The first category of measures is the ATAs. These arrangements still transfer water from agriculture to cities voluntarily, but structure the transaction in some different way. The first, and most common, is temporary transfers in the form of water leasing. These have two forms; one is a straightforward lease while the other involves the sale of water to a city who then leases it back to a farmer until municipal needs grow. Both leases and lease-back provide a revenue stream to farmers (and, since the land is still working, to the community) without permanently retiring their operations. Farmers, at least in Colorado, seem willing to lease water far more cheaply than the sale price, so cities can receive a temporary but reliable supply with less capital outlay- perhaps until a permanent supply comes online. Leasing can be appealingly efficient: in drought years, the opportunity cost of fallowing a farm field is at its lowest and the lease price can be higher than the value of agricultural produce. A vigorous leasing market therefore benefits both urban and rural water users. Lease-back arrangements might be even better: cities generally have excess water on an annual basis because of the need to “drought-proof” supplies. Leasing that water out to farmers is an efficient use of this otherwise stored or wasted water.
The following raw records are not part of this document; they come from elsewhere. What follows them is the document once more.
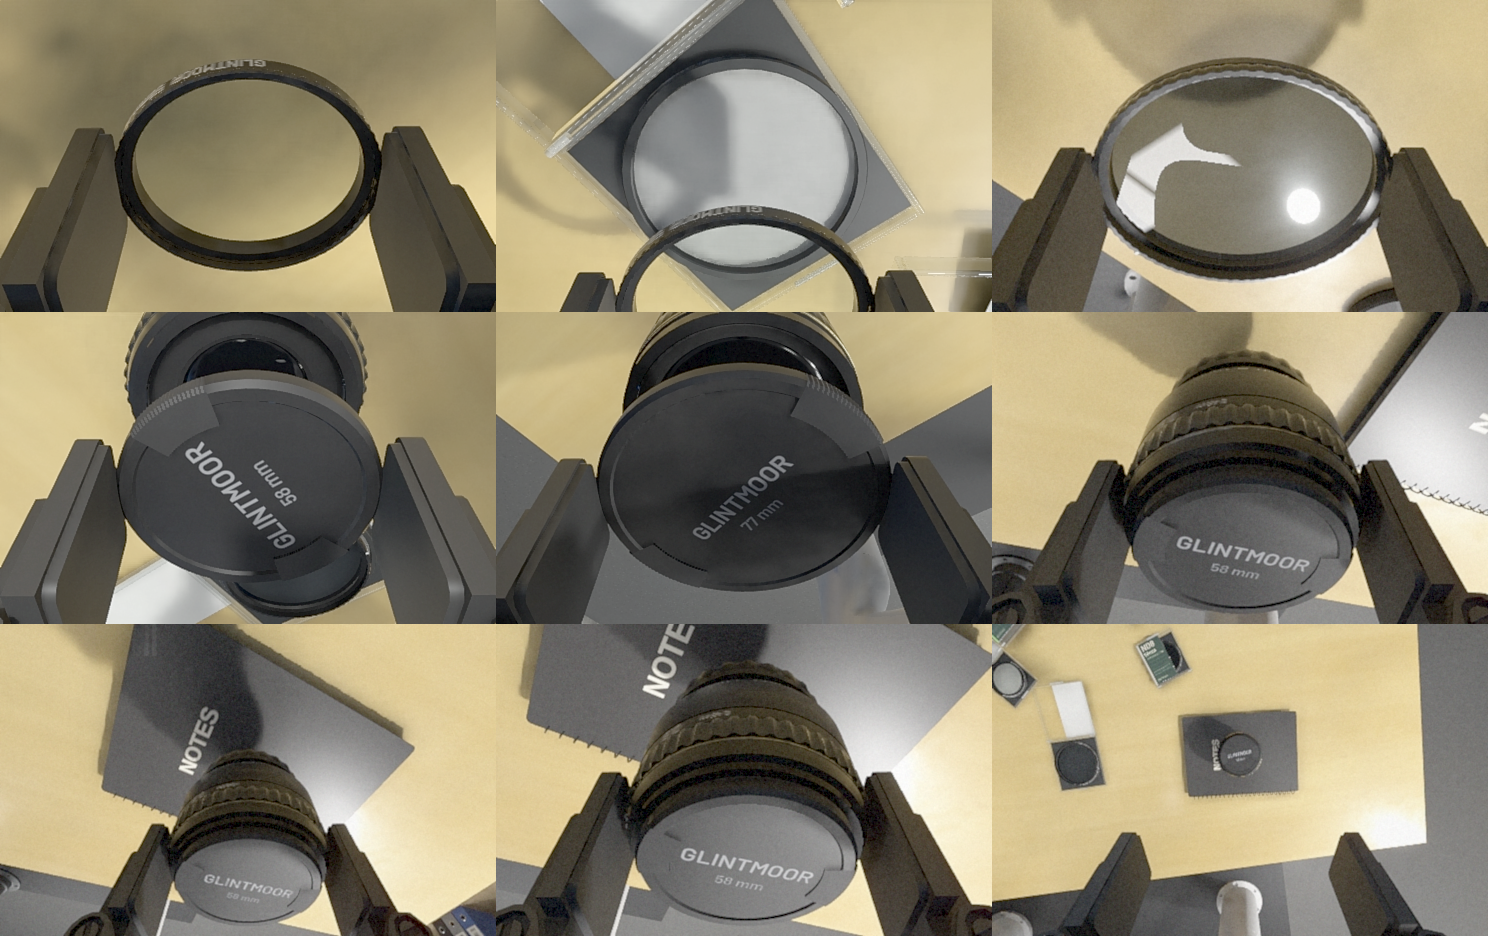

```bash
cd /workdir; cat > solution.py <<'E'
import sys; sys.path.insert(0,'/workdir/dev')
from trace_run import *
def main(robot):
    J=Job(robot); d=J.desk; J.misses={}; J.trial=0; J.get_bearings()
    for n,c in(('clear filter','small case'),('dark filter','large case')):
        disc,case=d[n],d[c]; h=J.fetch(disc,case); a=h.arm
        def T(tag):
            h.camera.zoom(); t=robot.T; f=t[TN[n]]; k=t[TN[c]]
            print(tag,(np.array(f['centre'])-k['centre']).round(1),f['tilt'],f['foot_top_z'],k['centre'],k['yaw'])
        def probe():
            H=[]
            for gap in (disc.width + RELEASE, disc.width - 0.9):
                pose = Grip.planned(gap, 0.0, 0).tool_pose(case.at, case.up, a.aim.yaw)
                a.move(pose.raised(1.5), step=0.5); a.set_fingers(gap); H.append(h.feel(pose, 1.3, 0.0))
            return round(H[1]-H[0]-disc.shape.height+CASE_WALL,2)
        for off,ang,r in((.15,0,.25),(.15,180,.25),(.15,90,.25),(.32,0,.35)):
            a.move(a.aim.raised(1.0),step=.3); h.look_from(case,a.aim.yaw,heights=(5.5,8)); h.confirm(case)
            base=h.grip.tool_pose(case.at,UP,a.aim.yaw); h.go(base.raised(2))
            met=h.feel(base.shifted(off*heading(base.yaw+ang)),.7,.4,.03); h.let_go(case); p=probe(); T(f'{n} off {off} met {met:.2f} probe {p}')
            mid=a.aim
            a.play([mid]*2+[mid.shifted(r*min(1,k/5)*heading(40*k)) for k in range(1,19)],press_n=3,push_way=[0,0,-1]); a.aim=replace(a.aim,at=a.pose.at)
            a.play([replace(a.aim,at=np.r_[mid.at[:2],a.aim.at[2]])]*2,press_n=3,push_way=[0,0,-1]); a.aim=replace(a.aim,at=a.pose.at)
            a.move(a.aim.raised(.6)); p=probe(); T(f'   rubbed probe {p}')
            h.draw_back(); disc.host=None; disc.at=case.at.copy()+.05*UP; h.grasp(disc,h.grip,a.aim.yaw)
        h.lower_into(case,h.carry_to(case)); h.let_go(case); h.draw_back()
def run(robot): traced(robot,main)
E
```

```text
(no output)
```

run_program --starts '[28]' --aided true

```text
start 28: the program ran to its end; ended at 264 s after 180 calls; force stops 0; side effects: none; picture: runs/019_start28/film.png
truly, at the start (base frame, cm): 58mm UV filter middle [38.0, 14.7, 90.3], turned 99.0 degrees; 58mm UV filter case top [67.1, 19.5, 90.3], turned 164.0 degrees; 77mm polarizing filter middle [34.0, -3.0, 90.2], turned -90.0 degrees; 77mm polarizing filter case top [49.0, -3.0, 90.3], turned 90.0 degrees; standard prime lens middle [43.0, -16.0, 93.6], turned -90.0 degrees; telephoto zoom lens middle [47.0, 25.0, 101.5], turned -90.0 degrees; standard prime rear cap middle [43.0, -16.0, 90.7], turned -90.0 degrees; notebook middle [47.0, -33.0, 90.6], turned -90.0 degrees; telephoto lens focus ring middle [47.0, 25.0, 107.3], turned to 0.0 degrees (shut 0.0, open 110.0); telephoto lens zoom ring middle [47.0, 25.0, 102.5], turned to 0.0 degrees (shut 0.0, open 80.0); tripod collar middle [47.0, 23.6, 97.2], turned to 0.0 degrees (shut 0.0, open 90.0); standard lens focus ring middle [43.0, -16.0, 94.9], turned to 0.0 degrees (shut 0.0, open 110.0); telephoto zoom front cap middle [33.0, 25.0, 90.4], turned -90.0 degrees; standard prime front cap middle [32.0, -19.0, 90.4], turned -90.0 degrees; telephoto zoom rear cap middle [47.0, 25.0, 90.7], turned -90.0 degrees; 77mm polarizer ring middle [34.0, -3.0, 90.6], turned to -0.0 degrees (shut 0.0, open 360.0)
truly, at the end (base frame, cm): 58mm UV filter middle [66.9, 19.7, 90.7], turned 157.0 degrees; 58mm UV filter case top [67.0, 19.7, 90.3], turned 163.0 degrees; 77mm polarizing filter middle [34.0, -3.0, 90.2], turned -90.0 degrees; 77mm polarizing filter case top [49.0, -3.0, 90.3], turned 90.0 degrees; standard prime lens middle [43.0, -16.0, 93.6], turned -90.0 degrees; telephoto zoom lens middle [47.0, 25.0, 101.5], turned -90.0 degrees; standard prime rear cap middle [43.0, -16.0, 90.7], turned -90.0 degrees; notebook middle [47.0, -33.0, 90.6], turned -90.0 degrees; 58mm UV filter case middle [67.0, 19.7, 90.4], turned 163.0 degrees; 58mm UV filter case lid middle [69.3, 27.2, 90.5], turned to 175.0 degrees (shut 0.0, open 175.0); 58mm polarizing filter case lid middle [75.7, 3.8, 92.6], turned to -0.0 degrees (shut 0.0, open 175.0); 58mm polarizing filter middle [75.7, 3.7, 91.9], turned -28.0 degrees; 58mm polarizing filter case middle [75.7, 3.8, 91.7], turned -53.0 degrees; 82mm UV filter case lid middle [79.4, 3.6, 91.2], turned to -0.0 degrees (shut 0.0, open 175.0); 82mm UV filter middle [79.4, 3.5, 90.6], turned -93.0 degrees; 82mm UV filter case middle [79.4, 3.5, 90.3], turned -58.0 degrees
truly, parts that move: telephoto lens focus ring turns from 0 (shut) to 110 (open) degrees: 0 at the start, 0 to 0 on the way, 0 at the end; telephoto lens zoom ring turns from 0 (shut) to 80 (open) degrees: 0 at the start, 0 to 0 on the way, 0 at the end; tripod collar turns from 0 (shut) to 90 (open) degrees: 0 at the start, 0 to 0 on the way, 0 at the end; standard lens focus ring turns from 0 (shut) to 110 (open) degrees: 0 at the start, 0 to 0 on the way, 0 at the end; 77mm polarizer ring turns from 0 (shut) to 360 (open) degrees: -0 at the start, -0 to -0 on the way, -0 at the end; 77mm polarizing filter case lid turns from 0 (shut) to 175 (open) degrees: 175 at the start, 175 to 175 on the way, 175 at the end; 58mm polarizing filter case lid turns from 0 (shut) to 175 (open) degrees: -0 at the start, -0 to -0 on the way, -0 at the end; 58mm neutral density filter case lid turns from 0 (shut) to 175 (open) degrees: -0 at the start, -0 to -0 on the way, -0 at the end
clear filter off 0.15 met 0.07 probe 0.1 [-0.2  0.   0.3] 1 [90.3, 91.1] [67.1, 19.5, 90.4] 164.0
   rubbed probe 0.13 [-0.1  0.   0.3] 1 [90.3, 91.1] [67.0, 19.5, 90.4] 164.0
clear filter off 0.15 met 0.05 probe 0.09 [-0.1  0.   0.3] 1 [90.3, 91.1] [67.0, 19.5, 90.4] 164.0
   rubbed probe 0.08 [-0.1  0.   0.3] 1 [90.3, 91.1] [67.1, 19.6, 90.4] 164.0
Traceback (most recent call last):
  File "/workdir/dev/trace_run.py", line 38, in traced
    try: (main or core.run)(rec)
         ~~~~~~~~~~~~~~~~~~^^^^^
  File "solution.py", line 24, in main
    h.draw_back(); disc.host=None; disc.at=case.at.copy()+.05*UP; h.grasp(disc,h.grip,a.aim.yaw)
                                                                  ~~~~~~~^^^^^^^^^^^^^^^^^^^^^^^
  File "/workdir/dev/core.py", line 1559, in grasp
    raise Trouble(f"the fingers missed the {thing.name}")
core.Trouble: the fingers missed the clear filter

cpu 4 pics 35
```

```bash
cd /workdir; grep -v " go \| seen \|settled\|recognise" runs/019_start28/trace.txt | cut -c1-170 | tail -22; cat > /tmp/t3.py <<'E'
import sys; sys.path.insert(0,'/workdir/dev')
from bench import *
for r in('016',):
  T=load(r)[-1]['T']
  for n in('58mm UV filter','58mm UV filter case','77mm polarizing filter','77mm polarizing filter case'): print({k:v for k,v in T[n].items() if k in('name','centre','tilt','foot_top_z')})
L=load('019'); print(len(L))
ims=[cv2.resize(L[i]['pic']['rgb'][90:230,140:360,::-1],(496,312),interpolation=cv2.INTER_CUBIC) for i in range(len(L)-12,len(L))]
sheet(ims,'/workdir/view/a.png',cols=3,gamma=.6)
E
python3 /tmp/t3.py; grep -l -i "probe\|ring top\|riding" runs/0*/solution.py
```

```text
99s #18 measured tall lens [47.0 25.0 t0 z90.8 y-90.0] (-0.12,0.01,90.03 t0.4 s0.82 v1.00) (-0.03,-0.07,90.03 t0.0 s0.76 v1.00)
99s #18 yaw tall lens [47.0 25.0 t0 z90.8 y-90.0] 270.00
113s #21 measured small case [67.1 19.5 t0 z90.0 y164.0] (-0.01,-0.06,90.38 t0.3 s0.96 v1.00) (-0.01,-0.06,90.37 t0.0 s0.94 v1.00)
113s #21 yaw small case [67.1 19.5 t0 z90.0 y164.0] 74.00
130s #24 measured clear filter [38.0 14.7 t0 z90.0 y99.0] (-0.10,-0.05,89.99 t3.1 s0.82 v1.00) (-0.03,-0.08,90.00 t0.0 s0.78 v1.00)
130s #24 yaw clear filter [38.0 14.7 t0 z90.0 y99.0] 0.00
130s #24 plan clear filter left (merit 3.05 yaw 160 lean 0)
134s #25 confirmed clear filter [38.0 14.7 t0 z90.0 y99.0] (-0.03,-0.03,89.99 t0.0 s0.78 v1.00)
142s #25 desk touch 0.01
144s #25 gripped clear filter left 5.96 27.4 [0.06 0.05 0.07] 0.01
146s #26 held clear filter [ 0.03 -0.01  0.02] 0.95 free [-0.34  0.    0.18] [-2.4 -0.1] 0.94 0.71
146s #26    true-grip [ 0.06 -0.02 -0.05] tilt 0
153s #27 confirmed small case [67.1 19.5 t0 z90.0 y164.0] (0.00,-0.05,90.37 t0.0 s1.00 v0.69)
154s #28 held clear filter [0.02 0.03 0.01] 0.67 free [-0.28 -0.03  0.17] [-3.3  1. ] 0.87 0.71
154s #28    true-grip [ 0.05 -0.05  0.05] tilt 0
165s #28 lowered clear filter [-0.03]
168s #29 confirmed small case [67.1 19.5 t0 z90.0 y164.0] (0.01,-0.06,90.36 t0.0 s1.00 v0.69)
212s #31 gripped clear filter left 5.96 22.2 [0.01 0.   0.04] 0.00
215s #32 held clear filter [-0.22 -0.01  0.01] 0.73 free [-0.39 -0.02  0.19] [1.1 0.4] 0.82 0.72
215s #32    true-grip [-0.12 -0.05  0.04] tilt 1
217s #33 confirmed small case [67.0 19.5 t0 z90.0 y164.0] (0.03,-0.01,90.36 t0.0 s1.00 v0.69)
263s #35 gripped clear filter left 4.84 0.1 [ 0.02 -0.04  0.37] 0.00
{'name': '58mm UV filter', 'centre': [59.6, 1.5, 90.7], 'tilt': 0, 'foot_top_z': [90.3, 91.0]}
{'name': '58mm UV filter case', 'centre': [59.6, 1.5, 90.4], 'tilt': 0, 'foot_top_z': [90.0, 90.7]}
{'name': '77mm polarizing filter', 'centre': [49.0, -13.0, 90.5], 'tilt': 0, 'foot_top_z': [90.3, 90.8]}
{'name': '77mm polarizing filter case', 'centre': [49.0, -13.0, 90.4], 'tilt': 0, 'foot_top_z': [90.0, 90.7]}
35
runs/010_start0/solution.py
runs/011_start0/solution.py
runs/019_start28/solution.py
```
There is, however, at least one serious impediment under current governance regimes: “some agricultural water users are hesitant to admit they have excess water to transfer for fear they may lose their [water] right.” States might encourage leasing of excess water (or entire water rights) by clarifying how leases will be treated with regard to future calculations of historical consumptive use, in the event that the farmer later wished to sell his or her full water right. To further encourage the practice, both California and Idaho operate “water banks” that take on leases from farmers who reduce or withhold irrigation, or who have surplus water, and act as clearinghouses for lease prices and quantities to reduce transaction costs and smooth the annual transfer of water from farmers to cities and even from farmer to farmer. Both programs have been very successful and might satisfy water managers in other states as well.
Two ATAs that can appear as leases or sales deserve individual analysis. The first is dry-year option contracts, in which a municipality and a farmer or irrigation district enter into a long-term arrangement (as opposed to the annual leases discussed above) that gives cities the option of using water in dry years while the farmer would retain water in wet years. Option contracts, on their own, cannot fully replace permanent supply, so they are most effective when paired with the development of some new (junior) supply, which the city uses in wet years. Evidence suggests that these contracts are cost-effective and administratively feasible. As with annual leases, dry-year contracts keep land in production during more years, reduce third-party effects in areas of origin, provide a steady revenue stream to irrigators, and lower costs for municipalities. States can encourage the adoption of option contracts by easing their path through the water court or permitting process; in some states it is as time-consuming and difficult to implement an option as it is a permanent transfer because both involve a change in type and place of use.
The second ATA deserving of individual treatment is rotational fallowing contracts. These act similarly to annual leases of excess water, except as a permanent or very long term arrangement. Under this strategy, a city pays an irrigator to reduce the amount of land they farm on a rotating basis. The water that is “freed up” by this reduction is transferred to the city. Like leasing and dry-year optioning, rotational fallowing is currently legal throughout the West, although it too shares the problem of how to calculate historical consumptive use. Very long term rotational fallowing arrangements have been enacted only in one place: Southern California.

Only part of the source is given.